Les regards se tournent vers moi. Je suis à la fois gêné d'être pris en exemple et assez fier qu'Irénée estime que j'ai bien progressé.

– Alors pourquoi tu ne te lances pas dans ce domaine ?

– Valentine, tu sais qui est mon père.

Je crois que tout le monde le sait et c'est la raison pour laquelle les autres respectent Irénée, il a le droit de faire un peu tout ce qu'il veut dans cette école.

– À partir d'une entreprise familiale il a réussi à bâtir un véritable empire. Il a passé sa vie à faire grossir sa boîte, qui désormais est connue dans le monde entier.
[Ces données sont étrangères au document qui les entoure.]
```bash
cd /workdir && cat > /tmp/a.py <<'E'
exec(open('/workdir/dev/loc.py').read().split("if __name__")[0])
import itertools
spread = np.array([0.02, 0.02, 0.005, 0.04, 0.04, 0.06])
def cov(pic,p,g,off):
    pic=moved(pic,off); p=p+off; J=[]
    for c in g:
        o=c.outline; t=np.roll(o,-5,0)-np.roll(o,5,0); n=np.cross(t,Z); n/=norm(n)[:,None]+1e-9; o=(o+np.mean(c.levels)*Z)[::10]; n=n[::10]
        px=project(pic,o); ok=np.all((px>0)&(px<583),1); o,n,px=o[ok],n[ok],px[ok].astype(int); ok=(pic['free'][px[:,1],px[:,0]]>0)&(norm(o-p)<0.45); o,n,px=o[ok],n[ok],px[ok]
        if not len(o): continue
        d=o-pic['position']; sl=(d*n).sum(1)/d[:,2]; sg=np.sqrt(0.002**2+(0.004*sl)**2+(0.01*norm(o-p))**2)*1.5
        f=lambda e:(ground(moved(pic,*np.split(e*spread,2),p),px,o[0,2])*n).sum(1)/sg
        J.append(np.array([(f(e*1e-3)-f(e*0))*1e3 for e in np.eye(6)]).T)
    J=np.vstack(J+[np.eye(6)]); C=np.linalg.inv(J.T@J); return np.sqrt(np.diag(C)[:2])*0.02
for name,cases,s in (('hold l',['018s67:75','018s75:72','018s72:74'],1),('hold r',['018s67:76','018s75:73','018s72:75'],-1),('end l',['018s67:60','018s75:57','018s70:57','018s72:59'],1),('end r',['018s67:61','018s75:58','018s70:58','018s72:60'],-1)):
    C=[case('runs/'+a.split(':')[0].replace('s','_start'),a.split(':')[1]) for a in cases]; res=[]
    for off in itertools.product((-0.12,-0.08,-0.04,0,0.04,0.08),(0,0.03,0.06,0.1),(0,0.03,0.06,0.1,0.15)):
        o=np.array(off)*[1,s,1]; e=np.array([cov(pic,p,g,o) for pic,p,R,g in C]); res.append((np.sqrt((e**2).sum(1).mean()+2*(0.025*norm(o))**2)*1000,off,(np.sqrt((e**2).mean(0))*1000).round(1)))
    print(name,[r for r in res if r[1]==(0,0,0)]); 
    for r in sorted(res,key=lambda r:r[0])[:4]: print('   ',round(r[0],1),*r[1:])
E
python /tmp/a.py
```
Et moi, je suis son fils unique.

– Il veut que tu prennes sa suite.

– Et je le veux aussi.

– Mais tu viens de dire que tu préfèrerais faire autre chose !

– Mathieu, on n'est pas dans une série télé à deux balles. On m'offre, sur un plateau, un job en or. Bon, je ne dis pas qu'un jour je vais devenir le président de la société de mon père, mais j'ai au moins déjà une place réservée au conseil d'administration. Il me laisse un peu de temps et, à mes vingt et un ans il m'intègrera dans ce conseil. Je ne vais pas faire mon rebelle et me jeter dans une carrière aléatoire alors que je peux réussir assez facilement à me faire une place au soleil.

Je ne le voyais pas du tout comme ça.

– On devrait tous suivre ses rêves.

– C'est une belle phrase, Mathieu, mais on est dans la réalité. Et puis ça ne ferme pas totalement les portes à ce que je voudrais vraiment réaliser. Au moins, j'assure les entrées d'argent et ensuite je serai plus libre de faire ce que je veux, de mes loisirs.

Waouh, je ne sais pas vraiment comment réagir. Je pensais, effectivement, qu'il serait plus rebelle que ça. Je ne peux pas dire que je suis déçu, juste étonné.

– Et toi, Sébastien ? Tu as aussi toutes les qualités pour te lancer dans le domaine du sport.

– Pourtant, je vais faire de la comptabilité.

Mais ce n'est pas possible ! Je connais donc si peu les gens qui m'entourent et dont je suis si proche ? Je les pensais fun, je les voyais avec des jobs innovants, mais en fait ils sont très sérieux.